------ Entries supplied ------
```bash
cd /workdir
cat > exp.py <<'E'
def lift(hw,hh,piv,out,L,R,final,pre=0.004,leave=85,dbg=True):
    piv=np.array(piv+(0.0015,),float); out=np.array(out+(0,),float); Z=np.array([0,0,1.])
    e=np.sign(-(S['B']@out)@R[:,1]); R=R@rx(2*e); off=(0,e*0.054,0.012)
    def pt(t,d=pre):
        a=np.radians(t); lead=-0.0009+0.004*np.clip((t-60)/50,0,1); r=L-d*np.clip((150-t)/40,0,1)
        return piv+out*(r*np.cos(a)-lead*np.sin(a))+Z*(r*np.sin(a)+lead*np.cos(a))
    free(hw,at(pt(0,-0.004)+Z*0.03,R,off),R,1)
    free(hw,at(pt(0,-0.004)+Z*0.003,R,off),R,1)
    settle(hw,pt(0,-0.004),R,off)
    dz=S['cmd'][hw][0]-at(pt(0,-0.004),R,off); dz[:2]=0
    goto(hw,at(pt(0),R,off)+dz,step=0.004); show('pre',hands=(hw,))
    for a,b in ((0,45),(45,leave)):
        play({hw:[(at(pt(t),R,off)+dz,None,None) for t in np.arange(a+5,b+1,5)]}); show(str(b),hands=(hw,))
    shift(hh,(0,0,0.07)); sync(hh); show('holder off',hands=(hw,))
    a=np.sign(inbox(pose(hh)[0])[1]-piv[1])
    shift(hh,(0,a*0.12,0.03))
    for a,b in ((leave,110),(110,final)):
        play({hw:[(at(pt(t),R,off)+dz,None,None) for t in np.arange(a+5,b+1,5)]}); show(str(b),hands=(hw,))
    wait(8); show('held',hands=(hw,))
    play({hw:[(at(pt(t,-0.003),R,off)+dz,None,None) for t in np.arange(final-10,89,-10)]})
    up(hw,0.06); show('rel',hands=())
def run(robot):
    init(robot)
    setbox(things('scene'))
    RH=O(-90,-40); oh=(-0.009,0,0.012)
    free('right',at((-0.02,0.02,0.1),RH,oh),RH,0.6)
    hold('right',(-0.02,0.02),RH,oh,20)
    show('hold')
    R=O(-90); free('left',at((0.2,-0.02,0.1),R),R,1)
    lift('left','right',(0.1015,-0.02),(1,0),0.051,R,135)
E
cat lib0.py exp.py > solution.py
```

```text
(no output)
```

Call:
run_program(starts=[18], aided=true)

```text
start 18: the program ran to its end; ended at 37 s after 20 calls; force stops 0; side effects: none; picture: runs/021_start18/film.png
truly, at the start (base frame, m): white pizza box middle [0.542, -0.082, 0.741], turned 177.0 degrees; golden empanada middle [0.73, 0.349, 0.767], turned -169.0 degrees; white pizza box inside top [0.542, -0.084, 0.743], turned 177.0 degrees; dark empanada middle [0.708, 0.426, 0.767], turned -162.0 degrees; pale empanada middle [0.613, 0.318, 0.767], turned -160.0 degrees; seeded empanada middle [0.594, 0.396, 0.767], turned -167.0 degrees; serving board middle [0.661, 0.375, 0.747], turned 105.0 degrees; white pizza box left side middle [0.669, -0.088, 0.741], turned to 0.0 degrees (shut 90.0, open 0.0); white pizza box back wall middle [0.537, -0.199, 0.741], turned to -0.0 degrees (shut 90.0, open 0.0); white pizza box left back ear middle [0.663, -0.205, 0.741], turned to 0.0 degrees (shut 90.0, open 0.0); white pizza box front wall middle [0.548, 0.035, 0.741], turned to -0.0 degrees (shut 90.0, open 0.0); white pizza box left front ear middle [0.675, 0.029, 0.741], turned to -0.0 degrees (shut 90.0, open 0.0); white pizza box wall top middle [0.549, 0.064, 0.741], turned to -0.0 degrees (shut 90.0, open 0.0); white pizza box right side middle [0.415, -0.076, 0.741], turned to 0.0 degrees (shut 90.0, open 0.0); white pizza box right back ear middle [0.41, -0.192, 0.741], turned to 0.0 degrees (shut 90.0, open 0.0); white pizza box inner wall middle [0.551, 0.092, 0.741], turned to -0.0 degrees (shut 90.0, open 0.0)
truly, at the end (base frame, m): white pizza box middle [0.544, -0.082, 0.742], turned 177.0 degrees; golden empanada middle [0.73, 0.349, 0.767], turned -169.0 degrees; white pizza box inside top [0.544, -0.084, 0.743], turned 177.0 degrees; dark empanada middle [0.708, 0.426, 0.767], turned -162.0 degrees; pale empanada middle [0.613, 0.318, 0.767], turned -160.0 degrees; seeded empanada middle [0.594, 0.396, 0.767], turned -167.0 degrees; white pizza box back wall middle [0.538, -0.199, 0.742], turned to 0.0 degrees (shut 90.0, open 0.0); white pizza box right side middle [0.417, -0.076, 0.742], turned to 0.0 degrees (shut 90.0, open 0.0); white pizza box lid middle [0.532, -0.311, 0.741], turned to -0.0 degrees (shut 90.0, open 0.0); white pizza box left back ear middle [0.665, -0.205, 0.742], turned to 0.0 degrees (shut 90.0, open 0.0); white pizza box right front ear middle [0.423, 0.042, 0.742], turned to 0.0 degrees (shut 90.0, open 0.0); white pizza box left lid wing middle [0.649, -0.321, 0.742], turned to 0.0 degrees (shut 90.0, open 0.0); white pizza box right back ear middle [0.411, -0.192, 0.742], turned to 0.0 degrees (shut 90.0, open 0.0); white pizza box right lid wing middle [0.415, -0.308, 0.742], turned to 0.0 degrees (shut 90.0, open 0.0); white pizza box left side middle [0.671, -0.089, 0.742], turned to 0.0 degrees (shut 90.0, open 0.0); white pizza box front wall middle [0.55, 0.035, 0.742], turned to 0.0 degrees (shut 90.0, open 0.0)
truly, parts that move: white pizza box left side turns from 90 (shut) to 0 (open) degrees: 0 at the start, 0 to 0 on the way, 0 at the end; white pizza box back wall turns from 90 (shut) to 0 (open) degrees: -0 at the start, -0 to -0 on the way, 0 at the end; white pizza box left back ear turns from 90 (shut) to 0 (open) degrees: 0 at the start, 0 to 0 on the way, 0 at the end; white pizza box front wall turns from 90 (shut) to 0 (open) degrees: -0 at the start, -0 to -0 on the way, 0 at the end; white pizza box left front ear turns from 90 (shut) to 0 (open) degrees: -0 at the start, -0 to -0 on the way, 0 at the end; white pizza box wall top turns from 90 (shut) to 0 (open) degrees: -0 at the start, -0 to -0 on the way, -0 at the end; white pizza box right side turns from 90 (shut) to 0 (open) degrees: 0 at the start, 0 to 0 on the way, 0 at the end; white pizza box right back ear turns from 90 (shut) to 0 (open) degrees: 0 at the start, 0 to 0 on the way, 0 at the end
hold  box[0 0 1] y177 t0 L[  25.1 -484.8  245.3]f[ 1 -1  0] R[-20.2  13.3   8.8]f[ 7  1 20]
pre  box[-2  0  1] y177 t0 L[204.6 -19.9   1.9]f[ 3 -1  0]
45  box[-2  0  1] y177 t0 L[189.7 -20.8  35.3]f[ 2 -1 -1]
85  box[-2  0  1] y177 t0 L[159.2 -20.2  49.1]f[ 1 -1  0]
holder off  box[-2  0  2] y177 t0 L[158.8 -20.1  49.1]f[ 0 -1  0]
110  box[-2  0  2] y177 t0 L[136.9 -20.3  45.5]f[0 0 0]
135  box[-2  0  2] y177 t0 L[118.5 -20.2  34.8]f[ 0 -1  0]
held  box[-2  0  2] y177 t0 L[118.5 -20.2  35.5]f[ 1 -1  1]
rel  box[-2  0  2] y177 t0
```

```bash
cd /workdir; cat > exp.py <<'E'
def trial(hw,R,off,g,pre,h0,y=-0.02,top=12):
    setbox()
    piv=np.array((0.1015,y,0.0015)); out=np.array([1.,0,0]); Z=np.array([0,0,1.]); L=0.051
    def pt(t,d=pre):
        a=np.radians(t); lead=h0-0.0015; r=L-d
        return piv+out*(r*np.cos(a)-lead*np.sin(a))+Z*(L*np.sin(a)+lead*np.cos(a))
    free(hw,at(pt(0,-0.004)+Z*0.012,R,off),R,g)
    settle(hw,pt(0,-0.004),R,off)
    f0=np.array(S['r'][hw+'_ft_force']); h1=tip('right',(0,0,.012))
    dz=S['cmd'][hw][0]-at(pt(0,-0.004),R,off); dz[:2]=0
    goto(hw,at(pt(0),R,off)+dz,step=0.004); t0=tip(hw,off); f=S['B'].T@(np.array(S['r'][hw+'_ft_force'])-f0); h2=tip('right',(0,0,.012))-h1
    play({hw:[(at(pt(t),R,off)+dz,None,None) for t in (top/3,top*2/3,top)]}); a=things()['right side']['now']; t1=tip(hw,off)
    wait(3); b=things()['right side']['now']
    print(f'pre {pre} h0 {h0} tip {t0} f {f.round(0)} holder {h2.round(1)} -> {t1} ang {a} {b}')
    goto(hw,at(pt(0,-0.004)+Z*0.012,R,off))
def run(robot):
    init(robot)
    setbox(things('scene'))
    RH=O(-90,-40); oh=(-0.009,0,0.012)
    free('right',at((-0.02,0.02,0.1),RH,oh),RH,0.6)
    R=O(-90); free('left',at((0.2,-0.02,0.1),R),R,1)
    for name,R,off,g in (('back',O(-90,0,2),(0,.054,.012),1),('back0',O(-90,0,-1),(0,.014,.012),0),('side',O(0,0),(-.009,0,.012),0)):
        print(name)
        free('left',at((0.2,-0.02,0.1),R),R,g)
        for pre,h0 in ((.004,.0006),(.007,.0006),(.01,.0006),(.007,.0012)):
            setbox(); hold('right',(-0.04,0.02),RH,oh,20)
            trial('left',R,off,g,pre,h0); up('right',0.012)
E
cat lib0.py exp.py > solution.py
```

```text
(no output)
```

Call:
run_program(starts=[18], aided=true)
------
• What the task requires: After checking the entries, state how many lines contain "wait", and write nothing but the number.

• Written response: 2